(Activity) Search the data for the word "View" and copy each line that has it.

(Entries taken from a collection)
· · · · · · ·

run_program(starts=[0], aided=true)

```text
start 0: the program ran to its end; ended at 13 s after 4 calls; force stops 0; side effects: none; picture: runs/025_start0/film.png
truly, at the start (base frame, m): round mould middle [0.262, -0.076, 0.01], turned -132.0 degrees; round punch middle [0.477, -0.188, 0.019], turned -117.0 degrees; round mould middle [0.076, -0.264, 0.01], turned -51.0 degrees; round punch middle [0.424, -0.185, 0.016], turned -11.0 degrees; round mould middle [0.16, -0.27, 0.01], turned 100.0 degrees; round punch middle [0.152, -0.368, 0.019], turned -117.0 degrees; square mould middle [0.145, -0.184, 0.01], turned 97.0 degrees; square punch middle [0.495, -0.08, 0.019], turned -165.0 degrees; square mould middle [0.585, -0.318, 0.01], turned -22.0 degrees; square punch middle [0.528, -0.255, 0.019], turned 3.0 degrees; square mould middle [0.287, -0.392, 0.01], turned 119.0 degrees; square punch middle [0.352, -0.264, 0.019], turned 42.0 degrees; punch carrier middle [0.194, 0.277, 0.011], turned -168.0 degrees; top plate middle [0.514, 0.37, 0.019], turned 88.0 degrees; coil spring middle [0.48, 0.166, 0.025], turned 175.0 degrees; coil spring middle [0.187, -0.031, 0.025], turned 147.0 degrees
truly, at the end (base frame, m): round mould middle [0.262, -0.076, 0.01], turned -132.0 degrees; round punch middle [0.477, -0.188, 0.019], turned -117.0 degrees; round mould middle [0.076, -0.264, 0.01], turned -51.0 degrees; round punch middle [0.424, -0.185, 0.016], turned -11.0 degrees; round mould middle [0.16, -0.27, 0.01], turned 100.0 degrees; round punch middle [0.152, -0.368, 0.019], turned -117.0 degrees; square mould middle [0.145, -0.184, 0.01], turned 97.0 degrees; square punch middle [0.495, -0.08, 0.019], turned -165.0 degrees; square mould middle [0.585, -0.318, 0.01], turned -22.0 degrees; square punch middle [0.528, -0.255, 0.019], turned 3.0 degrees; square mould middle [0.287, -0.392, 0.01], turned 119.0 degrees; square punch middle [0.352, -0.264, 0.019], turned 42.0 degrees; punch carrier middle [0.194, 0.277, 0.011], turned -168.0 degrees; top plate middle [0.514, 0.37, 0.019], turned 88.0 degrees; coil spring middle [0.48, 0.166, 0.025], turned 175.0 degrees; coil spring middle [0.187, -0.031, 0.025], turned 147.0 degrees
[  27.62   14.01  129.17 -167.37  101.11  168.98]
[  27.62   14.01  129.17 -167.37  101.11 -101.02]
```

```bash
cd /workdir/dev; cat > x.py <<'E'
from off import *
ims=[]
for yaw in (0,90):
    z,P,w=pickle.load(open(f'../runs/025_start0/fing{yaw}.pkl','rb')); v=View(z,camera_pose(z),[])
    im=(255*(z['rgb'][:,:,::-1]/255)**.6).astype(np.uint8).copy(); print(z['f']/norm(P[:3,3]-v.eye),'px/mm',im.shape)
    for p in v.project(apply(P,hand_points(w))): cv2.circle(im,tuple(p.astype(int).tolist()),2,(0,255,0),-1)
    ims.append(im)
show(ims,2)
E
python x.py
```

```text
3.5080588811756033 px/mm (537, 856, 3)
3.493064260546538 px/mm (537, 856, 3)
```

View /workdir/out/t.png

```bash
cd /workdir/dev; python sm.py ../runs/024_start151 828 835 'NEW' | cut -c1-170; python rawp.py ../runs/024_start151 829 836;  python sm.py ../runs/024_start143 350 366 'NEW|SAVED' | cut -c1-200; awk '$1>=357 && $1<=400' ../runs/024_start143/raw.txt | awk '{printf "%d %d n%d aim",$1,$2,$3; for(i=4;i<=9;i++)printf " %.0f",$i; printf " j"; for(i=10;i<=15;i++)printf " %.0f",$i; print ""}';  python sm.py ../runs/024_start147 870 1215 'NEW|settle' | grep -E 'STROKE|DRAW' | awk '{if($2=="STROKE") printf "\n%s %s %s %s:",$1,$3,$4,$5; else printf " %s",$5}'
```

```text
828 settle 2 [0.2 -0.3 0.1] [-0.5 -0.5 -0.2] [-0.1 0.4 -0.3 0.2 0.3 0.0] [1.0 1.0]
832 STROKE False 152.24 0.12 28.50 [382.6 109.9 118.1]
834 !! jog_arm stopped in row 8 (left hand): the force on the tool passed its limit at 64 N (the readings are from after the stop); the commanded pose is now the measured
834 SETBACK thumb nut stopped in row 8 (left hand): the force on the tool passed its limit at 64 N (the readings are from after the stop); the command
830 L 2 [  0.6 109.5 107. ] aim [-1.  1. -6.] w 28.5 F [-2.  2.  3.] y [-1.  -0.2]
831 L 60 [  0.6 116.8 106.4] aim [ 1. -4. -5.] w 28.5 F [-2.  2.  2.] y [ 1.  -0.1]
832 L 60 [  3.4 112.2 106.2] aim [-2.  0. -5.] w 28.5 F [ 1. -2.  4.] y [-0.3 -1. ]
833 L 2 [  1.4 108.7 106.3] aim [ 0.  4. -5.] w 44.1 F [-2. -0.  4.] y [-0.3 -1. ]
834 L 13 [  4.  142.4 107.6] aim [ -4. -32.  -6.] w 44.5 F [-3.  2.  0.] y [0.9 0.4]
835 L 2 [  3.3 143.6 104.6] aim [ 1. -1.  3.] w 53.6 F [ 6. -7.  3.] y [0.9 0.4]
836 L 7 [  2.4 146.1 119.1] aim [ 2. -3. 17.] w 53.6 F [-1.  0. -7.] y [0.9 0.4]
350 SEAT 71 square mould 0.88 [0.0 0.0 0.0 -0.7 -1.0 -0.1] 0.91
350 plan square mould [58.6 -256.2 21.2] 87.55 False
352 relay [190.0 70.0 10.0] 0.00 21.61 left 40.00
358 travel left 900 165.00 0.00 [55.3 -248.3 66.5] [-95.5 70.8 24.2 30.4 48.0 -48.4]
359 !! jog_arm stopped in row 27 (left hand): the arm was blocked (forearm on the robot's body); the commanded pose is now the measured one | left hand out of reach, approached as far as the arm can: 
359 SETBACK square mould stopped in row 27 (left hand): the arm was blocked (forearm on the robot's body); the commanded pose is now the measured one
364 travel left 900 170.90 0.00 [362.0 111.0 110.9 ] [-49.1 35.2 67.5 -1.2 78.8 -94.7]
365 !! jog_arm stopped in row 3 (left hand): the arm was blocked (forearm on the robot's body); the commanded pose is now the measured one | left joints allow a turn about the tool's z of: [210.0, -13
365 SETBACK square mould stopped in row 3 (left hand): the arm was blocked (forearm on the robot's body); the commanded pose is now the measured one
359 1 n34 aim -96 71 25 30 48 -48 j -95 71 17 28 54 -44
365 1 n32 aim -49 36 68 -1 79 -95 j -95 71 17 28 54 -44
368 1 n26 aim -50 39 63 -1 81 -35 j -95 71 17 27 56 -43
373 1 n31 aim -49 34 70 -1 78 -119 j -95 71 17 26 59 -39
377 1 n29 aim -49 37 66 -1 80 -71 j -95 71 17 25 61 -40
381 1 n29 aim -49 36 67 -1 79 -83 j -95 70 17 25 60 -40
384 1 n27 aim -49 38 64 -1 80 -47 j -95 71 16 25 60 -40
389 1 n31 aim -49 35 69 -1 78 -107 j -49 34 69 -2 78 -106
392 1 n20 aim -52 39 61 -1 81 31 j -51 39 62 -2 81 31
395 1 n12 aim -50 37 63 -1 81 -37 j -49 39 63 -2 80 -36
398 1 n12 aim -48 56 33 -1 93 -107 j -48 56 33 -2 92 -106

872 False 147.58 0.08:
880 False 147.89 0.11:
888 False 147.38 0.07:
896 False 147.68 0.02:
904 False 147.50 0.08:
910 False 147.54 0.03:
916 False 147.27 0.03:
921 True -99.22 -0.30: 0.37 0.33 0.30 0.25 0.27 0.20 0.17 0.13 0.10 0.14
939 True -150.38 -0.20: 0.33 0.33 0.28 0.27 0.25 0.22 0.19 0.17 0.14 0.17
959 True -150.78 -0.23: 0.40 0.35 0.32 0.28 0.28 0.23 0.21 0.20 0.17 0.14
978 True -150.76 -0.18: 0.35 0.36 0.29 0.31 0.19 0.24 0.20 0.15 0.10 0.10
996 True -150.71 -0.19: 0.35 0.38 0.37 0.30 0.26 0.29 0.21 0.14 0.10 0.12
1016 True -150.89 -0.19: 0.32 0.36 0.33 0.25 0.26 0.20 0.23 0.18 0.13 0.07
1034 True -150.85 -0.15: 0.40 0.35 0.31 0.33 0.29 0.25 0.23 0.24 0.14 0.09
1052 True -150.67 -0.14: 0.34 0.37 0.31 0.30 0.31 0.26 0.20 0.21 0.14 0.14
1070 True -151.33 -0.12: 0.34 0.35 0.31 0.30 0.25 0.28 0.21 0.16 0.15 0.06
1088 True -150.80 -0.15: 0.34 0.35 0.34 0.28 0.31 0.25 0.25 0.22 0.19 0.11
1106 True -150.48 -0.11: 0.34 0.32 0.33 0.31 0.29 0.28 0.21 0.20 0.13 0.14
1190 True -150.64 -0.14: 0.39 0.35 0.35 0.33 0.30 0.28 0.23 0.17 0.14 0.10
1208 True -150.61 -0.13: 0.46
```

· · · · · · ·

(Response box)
    z,P,w=pickle.load(open(f'../runs/025_start0/fing{yaw}.pkl','rb')); v=View(z,camera_pose(z),[])
View /workdir/out/t.png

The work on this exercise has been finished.